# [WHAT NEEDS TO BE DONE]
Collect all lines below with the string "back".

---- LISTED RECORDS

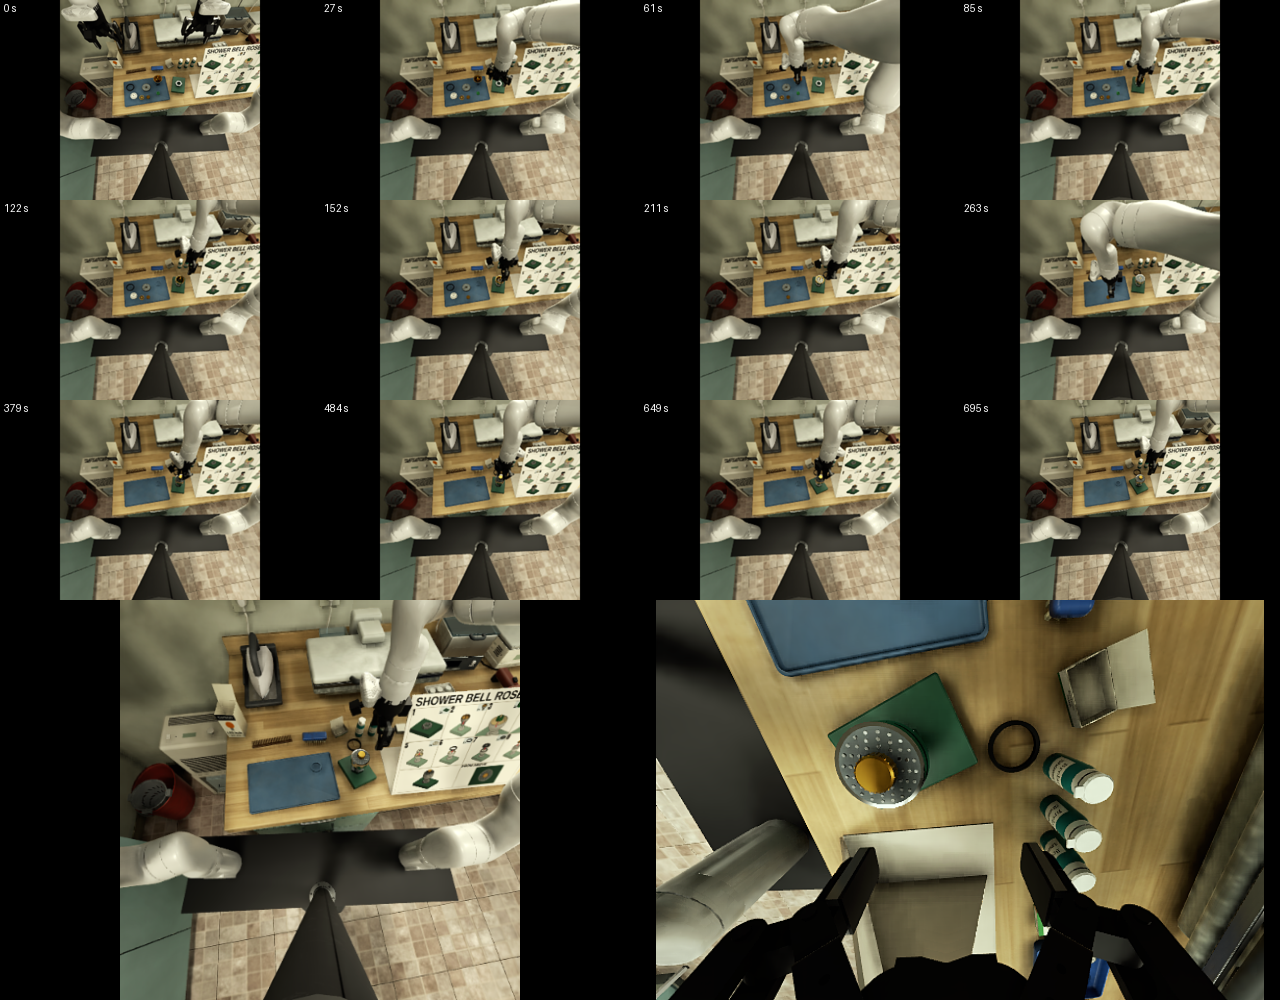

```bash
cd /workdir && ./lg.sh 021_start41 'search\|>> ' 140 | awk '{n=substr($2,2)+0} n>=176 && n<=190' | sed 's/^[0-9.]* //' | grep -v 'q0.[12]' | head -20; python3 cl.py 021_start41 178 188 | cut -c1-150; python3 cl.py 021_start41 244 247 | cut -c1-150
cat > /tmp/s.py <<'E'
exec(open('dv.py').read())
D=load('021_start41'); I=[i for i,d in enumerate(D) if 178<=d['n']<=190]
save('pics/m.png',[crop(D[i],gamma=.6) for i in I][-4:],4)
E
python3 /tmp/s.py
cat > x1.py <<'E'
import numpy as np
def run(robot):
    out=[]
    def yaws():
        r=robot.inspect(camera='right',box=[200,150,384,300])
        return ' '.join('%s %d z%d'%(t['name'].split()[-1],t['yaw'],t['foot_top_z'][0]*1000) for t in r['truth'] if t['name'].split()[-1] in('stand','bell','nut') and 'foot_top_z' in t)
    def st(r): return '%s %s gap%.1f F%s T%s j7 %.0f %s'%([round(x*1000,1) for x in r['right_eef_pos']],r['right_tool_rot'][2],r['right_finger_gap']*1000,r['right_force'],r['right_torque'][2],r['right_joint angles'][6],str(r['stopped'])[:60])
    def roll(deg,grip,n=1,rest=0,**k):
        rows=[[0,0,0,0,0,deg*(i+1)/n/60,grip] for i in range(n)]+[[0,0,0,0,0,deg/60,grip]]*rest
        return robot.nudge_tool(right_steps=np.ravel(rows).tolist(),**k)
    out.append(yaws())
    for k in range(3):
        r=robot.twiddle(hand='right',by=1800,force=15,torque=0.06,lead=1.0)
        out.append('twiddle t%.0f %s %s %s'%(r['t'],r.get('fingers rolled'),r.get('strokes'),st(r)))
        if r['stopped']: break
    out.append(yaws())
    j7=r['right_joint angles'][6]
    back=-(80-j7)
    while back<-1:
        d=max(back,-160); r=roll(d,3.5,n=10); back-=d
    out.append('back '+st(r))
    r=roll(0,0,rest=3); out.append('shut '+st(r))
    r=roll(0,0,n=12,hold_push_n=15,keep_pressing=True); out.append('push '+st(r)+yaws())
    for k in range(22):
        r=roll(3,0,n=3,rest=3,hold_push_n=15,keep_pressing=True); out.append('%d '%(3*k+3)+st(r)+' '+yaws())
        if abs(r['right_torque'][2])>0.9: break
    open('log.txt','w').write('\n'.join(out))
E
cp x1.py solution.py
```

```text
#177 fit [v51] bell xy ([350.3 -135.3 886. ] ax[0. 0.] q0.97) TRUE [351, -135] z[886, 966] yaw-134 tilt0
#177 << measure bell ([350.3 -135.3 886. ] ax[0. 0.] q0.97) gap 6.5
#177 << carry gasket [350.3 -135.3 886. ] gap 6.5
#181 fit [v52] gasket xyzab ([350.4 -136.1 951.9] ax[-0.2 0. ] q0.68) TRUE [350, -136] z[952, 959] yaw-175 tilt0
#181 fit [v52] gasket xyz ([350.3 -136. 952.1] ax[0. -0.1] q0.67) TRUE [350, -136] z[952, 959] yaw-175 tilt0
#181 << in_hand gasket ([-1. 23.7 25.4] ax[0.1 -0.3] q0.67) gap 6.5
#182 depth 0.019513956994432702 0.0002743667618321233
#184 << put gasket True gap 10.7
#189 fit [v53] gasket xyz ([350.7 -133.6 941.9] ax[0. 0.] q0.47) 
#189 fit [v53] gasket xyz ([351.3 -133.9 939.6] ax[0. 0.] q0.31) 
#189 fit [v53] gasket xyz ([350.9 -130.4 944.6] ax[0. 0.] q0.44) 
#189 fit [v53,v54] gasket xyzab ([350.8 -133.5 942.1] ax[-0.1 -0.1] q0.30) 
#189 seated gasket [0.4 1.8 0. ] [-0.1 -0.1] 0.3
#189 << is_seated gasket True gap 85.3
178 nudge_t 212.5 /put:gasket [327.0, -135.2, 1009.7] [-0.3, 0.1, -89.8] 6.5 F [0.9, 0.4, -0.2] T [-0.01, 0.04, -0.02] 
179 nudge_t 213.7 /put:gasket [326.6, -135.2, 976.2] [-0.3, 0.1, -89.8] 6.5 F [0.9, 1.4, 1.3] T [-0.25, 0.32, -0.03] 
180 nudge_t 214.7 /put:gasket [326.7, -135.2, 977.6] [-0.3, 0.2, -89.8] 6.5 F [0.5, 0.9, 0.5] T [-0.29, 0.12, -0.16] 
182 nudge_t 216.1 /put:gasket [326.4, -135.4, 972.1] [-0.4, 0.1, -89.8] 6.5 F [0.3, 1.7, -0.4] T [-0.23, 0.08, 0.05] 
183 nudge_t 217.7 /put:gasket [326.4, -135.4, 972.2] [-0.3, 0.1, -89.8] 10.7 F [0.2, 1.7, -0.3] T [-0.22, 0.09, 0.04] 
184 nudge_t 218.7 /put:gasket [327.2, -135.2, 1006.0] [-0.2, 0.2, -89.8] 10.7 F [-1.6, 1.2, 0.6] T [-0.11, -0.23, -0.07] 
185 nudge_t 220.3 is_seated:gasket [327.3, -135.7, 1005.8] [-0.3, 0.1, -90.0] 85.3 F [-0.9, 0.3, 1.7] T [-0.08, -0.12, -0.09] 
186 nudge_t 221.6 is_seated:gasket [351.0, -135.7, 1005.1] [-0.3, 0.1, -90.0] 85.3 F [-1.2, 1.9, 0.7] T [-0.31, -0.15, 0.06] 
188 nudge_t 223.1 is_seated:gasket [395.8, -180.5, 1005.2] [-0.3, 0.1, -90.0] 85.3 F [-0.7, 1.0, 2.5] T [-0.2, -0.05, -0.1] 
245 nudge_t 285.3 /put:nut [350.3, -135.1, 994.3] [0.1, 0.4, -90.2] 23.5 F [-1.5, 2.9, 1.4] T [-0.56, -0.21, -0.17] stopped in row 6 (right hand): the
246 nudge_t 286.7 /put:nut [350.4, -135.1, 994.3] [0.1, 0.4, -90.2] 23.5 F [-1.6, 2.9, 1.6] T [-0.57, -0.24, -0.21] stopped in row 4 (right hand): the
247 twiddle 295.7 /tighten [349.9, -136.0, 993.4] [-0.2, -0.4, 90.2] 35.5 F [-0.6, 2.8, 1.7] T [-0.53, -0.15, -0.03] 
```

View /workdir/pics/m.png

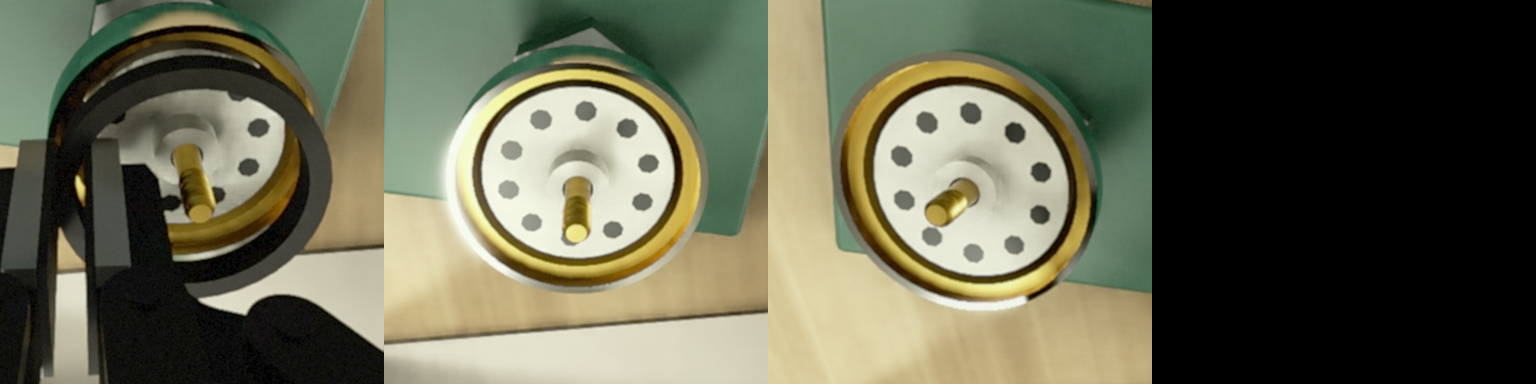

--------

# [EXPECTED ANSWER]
    back=-(80-j7)
    while back<-1:
        d=max(back,-160); r=roll(d,3.5,n=10); back-=d
    out.append('back '+st(r))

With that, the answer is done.